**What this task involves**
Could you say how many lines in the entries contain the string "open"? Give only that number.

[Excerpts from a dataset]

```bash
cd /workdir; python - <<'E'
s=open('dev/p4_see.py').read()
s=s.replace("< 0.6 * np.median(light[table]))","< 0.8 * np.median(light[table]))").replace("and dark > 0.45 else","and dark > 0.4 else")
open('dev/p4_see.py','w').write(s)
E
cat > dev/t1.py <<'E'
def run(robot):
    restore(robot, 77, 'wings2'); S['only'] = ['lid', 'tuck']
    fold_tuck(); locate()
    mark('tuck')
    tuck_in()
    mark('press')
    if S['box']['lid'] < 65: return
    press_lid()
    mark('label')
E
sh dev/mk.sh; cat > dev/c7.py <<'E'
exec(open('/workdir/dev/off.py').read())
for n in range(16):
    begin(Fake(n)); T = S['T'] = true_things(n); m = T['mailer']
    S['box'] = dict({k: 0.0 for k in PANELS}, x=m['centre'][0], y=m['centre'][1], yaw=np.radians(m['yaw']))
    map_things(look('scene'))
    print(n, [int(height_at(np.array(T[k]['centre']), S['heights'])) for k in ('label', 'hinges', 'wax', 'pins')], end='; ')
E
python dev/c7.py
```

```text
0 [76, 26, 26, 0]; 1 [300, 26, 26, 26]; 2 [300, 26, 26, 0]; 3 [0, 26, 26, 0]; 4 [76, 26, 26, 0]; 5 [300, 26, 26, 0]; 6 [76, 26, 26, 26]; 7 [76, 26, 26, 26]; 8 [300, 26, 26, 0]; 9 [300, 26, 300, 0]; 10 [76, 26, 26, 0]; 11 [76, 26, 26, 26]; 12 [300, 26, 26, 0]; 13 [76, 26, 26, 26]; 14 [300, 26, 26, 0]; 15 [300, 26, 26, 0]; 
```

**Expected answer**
3